Norwegian Petroleum Directorate (NPD) said that its estimates indicate that more than half of the oil and gas that has not yet been discovered is located in the Barents Sea.
The rest is distributed between the Norwegian Sea and the North Sea. The opportunities are greatest in the Barents Sea, where vast areas have not yet been explored.
The numbers tell us that the opportunities on the Norwegian Shelf are still significant, and this provides a basis for oil and gas production for many decades to come.
Two fields are currently producing in the Barents Sea, Snøhvit and Goliat. Goliat was proven in 2000, and production started 16 years later. The oil from Goliat is transported from the field by boat.
At that time, the Snøhvit gas field (proven in 1981) was already in operation.
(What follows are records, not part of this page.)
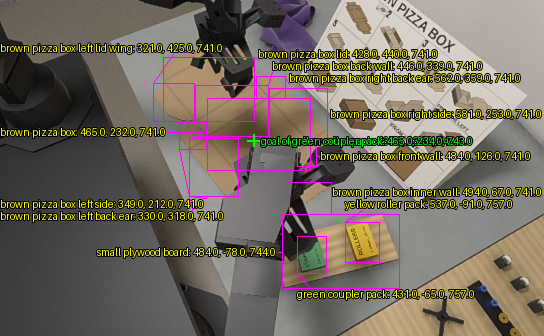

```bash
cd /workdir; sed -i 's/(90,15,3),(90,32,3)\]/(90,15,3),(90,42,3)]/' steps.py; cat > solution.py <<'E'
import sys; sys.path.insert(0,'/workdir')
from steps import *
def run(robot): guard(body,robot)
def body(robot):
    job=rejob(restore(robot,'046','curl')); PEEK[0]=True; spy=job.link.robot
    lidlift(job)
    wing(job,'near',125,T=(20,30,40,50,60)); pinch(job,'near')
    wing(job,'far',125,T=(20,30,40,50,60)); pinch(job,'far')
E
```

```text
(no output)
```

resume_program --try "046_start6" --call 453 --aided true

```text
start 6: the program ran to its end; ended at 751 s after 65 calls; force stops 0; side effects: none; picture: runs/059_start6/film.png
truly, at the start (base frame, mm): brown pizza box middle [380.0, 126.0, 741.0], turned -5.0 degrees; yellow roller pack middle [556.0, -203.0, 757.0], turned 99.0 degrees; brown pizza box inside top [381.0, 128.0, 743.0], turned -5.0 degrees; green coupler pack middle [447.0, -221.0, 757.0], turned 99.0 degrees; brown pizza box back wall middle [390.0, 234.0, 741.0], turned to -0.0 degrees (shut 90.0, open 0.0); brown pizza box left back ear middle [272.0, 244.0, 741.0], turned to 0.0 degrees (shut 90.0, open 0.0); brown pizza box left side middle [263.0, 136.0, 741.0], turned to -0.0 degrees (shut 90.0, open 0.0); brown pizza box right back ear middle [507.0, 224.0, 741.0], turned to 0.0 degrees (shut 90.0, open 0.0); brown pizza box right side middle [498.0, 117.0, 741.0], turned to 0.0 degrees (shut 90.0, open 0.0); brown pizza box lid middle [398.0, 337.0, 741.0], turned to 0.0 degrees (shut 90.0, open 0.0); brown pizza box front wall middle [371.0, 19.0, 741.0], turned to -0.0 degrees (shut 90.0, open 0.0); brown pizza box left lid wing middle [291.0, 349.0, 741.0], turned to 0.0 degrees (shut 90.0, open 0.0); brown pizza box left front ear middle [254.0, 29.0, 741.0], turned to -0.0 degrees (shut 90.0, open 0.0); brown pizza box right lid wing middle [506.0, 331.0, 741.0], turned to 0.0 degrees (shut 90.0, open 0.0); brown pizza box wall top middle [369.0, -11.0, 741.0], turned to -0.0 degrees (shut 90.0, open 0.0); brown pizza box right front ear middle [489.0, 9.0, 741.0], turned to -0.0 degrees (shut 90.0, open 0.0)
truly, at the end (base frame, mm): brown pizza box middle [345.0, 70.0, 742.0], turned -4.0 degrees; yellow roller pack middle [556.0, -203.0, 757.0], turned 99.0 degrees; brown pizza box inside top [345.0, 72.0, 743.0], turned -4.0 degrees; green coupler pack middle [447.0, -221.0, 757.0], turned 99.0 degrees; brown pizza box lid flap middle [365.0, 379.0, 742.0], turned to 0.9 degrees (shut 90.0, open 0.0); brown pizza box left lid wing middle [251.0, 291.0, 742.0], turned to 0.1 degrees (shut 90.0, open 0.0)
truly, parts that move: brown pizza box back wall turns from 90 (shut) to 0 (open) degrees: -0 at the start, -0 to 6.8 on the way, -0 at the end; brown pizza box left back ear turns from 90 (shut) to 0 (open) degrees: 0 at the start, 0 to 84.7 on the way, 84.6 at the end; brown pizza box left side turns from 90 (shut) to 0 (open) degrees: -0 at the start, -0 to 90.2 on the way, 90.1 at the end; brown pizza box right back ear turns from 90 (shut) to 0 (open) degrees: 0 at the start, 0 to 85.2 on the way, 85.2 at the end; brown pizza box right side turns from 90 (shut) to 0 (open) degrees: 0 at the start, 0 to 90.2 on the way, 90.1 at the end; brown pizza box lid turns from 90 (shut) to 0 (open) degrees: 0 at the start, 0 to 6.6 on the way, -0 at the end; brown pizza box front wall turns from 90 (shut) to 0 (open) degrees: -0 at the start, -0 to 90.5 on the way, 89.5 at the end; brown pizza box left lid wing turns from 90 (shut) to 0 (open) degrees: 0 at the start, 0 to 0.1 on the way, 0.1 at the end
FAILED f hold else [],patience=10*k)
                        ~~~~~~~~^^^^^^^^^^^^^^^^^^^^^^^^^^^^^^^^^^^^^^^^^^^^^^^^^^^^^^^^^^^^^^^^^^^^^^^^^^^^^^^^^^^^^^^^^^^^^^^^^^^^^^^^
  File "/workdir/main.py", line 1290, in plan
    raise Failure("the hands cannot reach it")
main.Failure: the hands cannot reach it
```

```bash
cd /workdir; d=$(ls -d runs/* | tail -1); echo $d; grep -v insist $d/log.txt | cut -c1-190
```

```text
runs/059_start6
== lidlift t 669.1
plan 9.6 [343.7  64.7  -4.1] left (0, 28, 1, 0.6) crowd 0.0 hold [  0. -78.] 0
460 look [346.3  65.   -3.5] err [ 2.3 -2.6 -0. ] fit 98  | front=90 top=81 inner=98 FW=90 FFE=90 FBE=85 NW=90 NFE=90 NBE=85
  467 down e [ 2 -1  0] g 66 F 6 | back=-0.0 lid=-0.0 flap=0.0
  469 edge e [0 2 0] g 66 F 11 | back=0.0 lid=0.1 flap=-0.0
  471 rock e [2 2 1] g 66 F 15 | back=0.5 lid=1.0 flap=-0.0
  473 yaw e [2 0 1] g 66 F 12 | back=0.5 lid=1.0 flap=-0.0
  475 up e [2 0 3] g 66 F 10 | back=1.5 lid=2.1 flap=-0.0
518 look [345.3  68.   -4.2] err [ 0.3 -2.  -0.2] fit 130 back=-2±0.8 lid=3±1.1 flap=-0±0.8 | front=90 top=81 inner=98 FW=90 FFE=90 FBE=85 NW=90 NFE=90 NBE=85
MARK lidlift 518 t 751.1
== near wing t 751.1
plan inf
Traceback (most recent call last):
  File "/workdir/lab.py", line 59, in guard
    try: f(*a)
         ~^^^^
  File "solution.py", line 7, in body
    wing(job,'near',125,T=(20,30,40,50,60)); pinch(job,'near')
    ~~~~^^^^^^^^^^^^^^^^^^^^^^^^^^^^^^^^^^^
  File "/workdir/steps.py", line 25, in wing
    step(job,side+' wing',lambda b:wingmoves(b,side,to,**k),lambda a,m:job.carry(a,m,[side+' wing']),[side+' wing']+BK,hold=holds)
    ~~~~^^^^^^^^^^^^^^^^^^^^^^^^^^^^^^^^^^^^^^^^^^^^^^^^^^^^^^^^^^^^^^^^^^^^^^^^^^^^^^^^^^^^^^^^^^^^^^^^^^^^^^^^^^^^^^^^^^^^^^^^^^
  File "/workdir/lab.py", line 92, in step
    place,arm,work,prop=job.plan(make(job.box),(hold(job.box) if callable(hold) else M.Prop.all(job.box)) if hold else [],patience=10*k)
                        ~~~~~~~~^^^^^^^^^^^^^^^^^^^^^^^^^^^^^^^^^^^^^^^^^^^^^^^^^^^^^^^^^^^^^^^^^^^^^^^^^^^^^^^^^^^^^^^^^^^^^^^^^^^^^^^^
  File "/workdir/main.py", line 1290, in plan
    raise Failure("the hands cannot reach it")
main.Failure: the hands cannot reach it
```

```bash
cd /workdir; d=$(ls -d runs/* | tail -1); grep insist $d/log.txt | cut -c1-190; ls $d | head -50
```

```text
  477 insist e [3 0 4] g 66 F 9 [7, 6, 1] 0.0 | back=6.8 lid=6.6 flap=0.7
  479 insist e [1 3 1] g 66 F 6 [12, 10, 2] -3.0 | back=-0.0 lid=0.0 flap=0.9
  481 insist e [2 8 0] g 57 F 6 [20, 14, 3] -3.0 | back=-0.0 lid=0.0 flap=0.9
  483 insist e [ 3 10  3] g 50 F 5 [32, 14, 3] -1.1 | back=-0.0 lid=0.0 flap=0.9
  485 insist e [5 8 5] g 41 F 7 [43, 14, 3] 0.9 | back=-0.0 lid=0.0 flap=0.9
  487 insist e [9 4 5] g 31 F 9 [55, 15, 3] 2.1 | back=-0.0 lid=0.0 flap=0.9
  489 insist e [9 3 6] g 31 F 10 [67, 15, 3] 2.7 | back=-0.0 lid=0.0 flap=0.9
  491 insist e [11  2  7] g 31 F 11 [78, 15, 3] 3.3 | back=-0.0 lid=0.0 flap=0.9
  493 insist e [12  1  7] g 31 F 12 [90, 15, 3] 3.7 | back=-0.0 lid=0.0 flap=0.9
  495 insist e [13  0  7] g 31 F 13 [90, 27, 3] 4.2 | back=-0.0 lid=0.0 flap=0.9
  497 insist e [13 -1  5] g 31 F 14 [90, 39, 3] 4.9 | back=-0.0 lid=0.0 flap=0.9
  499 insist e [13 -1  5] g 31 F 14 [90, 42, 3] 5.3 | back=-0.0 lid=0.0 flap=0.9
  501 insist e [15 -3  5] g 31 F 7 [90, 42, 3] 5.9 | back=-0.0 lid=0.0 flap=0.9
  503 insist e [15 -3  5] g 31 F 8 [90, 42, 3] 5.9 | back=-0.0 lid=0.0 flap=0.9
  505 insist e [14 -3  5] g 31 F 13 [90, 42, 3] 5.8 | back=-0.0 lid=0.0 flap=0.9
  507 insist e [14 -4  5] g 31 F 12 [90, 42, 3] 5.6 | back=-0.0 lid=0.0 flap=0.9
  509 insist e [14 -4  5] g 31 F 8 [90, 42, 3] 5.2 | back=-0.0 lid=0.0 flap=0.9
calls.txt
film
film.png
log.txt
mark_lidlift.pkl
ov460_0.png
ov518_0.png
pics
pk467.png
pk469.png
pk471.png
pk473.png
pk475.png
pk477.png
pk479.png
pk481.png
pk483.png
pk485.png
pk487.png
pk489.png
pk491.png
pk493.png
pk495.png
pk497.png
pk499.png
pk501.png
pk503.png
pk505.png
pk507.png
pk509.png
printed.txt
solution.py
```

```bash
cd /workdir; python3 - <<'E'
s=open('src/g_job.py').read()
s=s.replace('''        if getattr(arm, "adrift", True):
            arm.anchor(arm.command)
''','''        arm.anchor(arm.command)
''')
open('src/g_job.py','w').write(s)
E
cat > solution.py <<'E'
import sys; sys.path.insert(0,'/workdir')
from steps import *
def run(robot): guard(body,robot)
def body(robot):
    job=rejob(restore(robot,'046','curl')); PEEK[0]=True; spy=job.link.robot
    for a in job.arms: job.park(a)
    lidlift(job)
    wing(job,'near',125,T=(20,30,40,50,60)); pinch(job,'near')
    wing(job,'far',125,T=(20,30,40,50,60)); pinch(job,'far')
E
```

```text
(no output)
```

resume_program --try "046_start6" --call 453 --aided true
The gas from Snøhvit is routed by pipeline to Melkøya outside Hammerfest, where it is cooled into liquid form (LNG, liquefied natural gas).
NPD report places the petroleum activity in the High North into a historical, international and technological framework.
”We hope that the report can contribute in a knowledge-based approach to the debate,” said director general Bente Nyland when she presented the report at the Barents Sea Conference 2019.
Equinor and partners Petoro, Total, Neptune and DEA are already planning for the future. The first thing that will happen is that the Askeladd deposit in the Snøhvit licence will commence production.